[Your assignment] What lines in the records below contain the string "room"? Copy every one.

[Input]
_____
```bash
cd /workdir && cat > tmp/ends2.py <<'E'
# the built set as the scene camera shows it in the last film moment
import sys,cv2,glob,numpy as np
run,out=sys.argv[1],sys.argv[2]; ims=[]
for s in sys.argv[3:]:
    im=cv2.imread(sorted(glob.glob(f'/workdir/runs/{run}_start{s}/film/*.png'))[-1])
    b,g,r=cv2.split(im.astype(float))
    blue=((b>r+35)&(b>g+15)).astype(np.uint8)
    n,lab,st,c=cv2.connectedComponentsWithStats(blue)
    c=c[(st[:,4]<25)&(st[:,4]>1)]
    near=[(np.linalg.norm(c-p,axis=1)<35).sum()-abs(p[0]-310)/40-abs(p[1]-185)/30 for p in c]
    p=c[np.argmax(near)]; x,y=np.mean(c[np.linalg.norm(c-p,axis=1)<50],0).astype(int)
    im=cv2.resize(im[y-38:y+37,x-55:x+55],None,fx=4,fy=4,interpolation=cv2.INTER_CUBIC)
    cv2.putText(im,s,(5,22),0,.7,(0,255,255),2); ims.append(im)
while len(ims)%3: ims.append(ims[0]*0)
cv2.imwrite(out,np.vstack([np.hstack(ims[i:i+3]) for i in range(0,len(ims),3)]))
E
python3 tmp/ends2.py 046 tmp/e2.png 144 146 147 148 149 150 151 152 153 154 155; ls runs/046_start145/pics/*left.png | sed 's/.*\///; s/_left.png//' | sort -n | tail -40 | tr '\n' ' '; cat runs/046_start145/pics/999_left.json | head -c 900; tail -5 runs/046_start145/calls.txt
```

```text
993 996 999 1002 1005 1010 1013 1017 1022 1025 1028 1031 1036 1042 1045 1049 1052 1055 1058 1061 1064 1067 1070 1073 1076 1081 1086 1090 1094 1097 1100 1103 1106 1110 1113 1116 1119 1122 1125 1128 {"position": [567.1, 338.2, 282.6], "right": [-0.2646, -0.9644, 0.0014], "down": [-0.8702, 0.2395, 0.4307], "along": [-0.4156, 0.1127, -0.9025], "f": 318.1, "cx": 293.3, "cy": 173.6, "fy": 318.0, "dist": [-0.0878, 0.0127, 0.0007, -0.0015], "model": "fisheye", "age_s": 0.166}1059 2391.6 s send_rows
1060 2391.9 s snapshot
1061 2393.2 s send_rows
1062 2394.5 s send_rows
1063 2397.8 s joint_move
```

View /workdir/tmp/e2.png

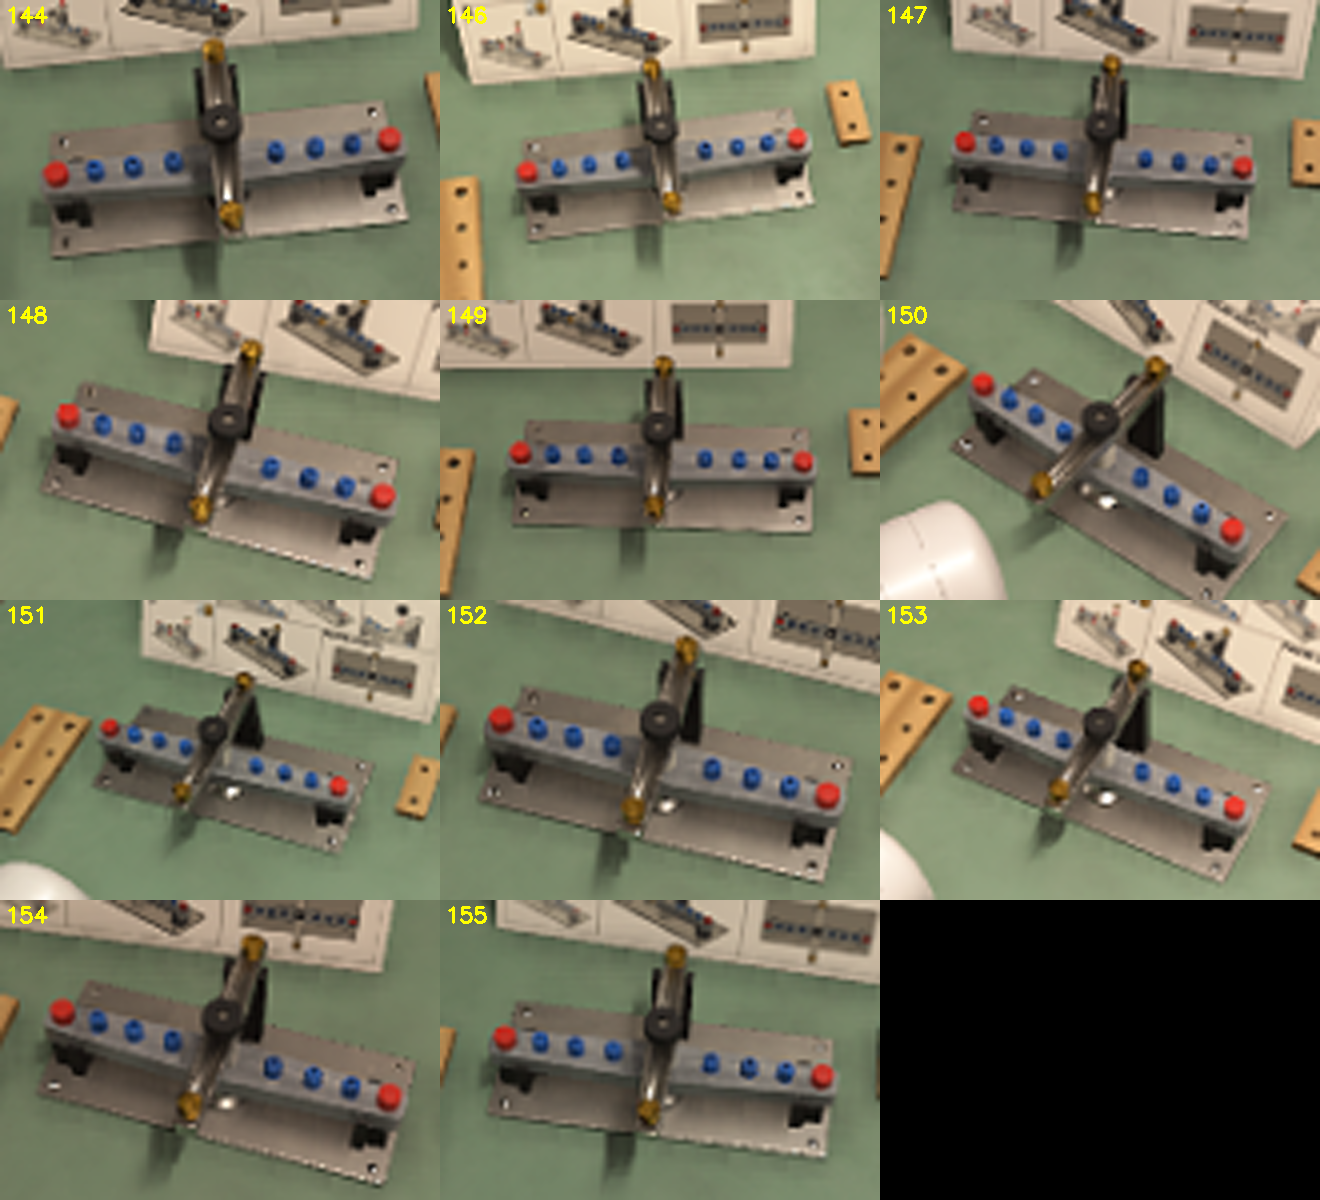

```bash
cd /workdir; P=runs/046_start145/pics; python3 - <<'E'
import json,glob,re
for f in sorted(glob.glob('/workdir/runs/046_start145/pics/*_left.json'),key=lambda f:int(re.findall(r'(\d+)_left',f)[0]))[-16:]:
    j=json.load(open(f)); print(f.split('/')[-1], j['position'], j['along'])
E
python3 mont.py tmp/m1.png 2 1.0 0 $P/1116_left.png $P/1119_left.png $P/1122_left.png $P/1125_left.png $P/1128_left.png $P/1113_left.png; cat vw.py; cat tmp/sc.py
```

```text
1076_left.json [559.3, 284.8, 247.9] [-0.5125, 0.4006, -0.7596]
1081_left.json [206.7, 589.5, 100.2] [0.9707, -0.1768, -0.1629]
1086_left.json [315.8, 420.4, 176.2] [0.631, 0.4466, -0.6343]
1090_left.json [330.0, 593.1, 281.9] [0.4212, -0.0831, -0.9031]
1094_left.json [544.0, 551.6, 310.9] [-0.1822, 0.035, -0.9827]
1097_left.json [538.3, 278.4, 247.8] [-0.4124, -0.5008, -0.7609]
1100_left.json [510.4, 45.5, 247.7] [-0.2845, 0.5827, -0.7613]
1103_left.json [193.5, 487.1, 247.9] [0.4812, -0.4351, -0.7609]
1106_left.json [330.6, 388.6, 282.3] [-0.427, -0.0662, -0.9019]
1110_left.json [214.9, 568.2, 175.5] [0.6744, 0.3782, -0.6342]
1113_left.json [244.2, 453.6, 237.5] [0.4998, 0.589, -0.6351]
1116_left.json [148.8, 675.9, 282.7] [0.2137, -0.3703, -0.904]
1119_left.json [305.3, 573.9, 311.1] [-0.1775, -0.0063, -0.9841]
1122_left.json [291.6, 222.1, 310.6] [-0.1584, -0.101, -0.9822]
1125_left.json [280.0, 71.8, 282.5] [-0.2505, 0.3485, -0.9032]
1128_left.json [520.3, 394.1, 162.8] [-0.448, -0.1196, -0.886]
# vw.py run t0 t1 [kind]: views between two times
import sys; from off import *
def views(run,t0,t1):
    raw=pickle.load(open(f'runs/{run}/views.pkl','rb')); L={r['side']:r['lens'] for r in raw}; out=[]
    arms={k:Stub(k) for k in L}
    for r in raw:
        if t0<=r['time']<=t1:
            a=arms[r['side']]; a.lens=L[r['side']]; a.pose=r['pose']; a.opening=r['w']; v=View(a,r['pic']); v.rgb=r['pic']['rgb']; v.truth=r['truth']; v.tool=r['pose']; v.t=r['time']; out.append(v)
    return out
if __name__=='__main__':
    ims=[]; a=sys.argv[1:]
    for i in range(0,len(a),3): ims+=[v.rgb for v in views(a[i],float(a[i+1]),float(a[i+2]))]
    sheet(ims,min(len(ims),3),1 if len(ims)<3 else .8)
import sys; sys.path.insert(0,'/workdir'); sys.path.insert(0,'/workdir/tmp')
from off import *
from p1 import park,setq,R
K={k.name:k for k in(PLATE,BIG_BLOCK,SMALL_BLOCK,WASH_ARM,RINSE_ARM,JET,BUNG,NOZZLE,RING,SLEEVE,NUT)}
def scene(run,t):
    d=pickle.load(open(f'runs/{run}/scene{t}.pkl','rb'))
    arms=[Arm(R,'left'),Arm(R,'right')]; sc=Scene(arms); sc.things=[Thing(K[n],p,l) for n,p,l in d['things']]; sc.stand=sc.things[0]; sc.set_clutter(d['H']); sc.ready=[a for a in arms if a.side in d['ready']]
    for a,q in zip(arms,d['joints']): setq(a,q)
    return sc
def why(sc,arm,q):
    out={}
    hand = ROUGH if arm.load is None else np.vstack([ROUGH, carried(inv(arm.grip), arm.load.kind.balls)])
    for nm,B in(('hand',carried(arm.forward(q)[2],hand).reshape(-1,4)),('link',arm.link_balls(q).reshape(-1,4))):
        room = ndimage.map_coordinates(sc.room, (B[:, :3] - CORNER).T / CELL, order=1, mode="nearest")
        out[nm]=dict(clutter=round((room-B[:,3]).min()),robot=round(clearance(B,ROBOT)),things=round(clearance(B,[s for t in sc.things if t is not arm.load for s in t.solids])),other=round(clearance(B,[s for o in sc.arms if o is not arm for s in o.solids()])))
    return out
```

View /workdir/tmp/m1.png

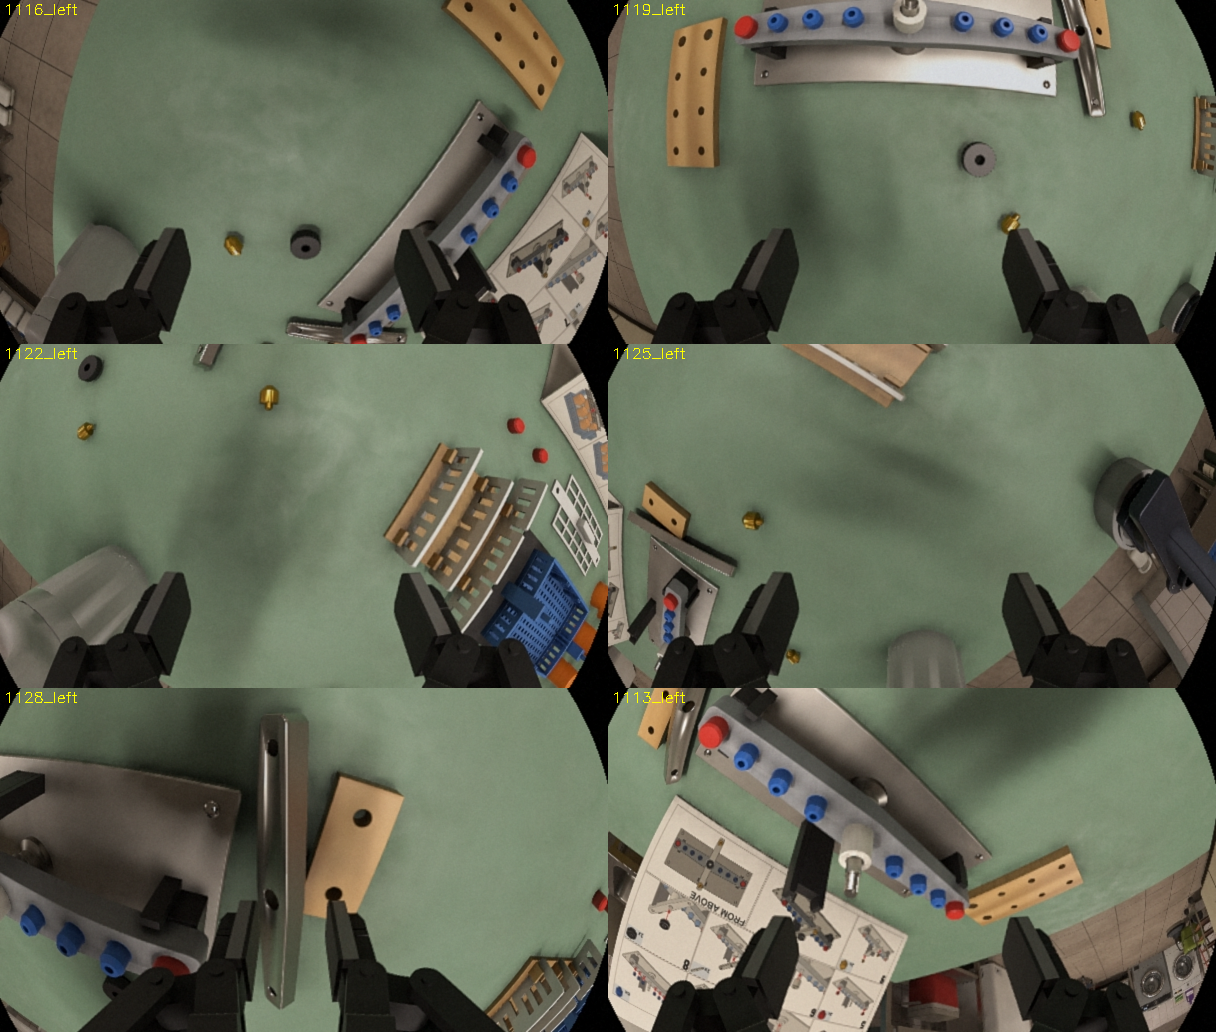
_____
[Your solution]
        room = ndimage.map_coordinates(sc.room, (B[:, :3] - CORNER).T / CELL, order=1, mode="nearest")
        out[nm]=dict(clutter=round((room-B[:,3]).min()),robot=round(clearance(B,ROBOT)),things=round(clearance(B,[s for t in sc.things if t is not arm.load for s in t.solids])),other=round(clearance(B,[s for o in sc.arms if o is not arm for s in o.solids()])))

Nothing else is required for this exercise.